Several major steps were required to model alternatives for the entire landscape and for just the BLM portion in Toggle. Each step will be discussed in detail, including differences required between the BLM and the private lands. The steps completed can be identified as a subset of the rational-iterative decision making process, and will be presented in the corresponding order. The first step of the rational-iterative decision making process, identifying roles, will be assumed completed. Potential roles include a decision-maker (BLM personnel), analysts (the author and BLM personnel), and stakeholders (BLM, neighboring private lands, and other interested parties). The final steps (steps 5-7) of the process, including selecting a chosen alternative, implementation, and monitoring and feedback, will be considered beyond the scope of this paper.

For this project, scoping the study area for the BLM included grouping stands with similar tree and stand characteristics, identifying the number of acres in each group, and identifying a representative stand for each group. Stands used to complete the scoping process were forest operations inventory polygons within the LSR and associated tree lists where they existed. More frequently, where tree list information did not exist, stand history information was used. This information included year of establishment for the current stand, planting density, and date and description of subsequent silvicultural treatments up to the present time. Specific stand characteristics used to identify groups were age, density, and species. Using these criteria, the BLM land was divided into 16 groups:

After the groups were identified, a tree list for each representative stand was generated. For the DF95, DF135, and DF150 groups, an average tree list was created from existing stand inventories. These tree lists were created to have representative distributions for species, diameters, heights, and crown ratios. For the 13 groups with younger stands, a representative tree list was generated by modeling the silvicultural history from the point of establishment of the current stand in LMS. The West Cascades variant of the FVS growth model was used, with five year growth intervals (Stage, 1973). A keyfile was applied to calibrate the model to induce density related mortality at lower densities. The keyfile is provided in Appendix B. The expert opinion of the local BLM forester was used to validate that the tree lists were reasonable representative inventories (DeMoss, January 31, 2002).

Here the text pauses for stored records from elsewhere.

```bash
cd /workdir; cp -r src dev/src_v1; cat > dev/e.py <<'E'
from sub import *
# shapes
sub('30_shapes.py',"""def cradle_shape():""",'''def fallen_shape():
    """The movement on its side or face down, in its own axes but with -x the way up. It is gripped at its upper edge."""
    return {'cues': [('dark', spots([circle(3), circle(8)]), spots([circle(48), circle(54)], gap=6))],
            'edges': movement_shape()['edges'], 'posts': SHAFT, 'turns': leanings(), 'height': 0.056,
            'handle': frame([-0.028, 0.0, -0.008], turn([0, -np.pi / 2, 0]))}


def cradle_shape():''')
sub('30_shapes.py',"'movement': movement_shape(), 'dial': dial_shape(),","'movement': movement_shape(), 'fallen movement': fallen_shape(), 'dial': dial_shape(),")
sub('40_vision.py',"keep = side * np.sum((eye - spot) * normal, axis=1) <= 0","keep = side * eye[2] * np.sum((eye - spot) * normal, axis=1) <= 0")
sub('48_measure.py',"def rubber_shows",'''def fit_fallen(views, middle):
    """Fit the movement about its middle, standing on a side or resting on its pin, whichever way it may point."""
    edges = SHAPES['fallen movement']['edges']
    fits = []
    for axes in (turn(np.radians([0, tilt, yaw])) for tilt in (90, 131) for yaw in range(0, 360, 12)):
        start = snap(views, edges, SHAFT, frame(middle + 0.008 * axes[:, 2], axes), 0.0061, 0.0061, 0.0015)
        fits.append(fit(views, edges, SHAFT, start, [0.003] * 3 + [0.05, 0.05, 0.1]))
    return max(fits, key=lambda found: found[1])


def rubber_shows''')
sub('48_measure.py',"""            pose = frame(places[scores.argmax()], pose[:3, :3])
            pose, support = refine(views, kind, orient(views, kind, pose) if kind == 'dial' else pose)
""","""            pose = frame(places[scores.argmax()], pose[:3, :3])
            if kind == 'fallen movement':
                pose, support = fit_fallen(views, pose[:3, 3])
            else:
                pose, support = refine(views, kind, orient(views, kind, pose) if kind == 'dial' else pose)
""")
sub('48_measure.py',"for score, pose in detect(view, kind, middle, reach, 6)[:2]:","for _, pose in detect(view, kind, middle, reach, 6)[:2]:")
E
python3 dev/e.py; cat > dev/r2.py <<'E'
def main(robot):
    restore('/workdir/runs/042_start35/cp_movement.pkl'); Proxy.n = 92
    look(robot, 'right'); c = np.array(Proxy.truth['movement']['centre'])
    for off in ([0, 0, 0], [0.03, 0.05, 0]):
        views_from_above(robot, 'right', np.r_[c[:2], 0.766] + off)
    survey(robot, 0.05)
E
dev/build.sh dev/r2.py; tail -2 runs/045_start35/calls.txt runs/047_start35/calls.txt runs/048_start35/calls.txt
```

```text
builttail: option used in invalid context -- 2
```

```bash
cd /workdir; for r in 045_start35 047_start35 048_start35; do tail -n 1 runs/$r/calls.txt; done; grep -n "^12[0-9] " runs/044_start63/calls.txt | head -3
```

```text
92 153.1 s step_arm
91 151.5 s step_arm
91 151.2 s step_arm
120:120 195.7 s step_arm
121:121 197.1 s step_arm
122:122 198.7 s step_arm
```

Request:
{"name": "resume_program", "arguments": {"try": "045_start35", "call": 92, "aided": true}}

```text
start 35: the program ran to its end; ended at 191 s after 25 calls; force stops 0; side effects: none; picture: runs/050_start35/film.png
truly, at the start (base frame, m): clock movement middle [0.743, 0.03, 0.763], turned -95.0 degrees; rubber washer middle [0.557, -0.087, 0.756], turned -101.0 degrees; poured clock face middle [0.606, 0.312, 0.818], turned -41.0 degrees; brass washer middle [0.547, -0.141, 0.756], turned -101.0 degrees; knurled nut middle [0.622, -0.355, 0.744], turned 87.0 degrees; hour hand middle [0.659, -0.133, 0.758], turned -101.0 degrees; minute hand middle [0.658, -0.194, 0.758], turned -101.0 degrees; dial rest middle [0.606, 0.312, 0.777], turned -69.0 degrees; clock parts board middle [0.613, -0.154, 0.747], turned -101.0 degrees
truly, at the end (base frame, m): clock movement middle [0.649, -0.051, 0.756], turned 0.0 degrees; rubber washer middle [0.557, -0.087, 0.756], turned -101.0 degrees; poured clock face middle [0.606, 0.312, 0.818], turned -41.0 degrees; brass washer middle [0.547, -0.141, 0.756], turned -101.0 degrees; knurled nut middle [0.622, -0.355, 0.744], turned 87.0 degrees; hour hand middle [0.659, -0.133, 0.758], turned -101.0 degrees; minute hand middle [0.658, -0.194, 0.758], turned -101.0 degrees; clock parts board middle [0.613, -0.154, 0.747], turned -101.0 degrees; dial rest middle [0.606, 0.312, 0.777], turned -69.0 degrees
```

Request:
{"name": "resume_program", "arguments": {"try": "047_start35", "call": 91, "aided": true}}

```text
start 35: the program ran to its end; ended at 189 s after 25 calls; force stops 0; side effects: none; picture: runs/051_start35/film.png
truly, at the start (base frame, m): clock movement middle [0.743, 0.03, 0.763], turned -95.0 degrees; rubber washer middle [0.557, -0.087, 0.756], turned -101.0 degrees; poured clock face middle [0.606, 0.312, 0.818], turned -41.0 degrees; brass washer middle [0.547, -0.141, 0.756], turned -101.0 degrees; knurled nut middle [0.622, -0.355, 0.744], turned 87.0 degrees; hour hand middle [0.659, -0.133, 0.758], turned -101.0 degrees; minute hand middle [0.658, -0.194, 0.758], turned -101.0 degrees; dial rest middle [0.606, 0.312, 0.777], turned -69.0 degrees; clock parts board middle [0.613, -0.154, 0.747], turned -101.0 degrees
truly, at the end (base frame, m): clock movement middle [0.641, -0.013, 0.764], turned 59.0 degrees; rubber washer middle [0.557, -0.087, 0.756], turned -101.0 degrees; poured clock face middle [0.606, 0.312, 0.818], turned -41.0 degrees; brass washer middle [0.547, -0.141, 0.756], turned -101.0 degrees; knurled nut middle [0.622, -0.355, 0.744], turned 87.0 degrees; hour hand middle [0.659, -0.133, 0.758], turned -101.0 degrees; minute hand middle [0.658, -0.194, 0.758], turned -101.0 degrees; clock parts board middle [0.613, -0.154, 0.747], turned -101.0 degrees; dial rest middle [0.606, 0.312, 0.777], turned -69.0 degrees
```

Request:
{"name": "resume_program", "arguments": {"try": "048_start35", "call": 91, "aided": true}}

Inventory data for the private land was not readily available. To approximate the coverage types, two sources were used. First, broad classification types were determined from the Coastal Landscape Analysis and Modeling Study (CLAMS) (Ohmann and Gregory, 1996). Classifications which composed less than 10% of the total acres were grouped with similar types to produce six significant coverages. The private land was divided into the following groups:

Second, with input from the local field forester, typical silvicultural pathways were estimated for the surrounding private industry (DeMoss, March 28, 2002). Using the same modeling technique utilized for the BLM data, the estimated stand type silvicultural histories were modeled in LMS to produce current tree list inventories for the private land.

With the completion of the scoping step, an LMS portfolio was created for the BLM with 16 representative stands, and for the private land with six representative stands. The number of acres in each group is provided in Appendix B. In LMS, however, each representative stand was modeled as a single acre. The stands were also given average slope, aspect, and elevation values for that portion of the middle Siuslaw watershed for use by the FVS growth model (DeMoss, January 31, 2002).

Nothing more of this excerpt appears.